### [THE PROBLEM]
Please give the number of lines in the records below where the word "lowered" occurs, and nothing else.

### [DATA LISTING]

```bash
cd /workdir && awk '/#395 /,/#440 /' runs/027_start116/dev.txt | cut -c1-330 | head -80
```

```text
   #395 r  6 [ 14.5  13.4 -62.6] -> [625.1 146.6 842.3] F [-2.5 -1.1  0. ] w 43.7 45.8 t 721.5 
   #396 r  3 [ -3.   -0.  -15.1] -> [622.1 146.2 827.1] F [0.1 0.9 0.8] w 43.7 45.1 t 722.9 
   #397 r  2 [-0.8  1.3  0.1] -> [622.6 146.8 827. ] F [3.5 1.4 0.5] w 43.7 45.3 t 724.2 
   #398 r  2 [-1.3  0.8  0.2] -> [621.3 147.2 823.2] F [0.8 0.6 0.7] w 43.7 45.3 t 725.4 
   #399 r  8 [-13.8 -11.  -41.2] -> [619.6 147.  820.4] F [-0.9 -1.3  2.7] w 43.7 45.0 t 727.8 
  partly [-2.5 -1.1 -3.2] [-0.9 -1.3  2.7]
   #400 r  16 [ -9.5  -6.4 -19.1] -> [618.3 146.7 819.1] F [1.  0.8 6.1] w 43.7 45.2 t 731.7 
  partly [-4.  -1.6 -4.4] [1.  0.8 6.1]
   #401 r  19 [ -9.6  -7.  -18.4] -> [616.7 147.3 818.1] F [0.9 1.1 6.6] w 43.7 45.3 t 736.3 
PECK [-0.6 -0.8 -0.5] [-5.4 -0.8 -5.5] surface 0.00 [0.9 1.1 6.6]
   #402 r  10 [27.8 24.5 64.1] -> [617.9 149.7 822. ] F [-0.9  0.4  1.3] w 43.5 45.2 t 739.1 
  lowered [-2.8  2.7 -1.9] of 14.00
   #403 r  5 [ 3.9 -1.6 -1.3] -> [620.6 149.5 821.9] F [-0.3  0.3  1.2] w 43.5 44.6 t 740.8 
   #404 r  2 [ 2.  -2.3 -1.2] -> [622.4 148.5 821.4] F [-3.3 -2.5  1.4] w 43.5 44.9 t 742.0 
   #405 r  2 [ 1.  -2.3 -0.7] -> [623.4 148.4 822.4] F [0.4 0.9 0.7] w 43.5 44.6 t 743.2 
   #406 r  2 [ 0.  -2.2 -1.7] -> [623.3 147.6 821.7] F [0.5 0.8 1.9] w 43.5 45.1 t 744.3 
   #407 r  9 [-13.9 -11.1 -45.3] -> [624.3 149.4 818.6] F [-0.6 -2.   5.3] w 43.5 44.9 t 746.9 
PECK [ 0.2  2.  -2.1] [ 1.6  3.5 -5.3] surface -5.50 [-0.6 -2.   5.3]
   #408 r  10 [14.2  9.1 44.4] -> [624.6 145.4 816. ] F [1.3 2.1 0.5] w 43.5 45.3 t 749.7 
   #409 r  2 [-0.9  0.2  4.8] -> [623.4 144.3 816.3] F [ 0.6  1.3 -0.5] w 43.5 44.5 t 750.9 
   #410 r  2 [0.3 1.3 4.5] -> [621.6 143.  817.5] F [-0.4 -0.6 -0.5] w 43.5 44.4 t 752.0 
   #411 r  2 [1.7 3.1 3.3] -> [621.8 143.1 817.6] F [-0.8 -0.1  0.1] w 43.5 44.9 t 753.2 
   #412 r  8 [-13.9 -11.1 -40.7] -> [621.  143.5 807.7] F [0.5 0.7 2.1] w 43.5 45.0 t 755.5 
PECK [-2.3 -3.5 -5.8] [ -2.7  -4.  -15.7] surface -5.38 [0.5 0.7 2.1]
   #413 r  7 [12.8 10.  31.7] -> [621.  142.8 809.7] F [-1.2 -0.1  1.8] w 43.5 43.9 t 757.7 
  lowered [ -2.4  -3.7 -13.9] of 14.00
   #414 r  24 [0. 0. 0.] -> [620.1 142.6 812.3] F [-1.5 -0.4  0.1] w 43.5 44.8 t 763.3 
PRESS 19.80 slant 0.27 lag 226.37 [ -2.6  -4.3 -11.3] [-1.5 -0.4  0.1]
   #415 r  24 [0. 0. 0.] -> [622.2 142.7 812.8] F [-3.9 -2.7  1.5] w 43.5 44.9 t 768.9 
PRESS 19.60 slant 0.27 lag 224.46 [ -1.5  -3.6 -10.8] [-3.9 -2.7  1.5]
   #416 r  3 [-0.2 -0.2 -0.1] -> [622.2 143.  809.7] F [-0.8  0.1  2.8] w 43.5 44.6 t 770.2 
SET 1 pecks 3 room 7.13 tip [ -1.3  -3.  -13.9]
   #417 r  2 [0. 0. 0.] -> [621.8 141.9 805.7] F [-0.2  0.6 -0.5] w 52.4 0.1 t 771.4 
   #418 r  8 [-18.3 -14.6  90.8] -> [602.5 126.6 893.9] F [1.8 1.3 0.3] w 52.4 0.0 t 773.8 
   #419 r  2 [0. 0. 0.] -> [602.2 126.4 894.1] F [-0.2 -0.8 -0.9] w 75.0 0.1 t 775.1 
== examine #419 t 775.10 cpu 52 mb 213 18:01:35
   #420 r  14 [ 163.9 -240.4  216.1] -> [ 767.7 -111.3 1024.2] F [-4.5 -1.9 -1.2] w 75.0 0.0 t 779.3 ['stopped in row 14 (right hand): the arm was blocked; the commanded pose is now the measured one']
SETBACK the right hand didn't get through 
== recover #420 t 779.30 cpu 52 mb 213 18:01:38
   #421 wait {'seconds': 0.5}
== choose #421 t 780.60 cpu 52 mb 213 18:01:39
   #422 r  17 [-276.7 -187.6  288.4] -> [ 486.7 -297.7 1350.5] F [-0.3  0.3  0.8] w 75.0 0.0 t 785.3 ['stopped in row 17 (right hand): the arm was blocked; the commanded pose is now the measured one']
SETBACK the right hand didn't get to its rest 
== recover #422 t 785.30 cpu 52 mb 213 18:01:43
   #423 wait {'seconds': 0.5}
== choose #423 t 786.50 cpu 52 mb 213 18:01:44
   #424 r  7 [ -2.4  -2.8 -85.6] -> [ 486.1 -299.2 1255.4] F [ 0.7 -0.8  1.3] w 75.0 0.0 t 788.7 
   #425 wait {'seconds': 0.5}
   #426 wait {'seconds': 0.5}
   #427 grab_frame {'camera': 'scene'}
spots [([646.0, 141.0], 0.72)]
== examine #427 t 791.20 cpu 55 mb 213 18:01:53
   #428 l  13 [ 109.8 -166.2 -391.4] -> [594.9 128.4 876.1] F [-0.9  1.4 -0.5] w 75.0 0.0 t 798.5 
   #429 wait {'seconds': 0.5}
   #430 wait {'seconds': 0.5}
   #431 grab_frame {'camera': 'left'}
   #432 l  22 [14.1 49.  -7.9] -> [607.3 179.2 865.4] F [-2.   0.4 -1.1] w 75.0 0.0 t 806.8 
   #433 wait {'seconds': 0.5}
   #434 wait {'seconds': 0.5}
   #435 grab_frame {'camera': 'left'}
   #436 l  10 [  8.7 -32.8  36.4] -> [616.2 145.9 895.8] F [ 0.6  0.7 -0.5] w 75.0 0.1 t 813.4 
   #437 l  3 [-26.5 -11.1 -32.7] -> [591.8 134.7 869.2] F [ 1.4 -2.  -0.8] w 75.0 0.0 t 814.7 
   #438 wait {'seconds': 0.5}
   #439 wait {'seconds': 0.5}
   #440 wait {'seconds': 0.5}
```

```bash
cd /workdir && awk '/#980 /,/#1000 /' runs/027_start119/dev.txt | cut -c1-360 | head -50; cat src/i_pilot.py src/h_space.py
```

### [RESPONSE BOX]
2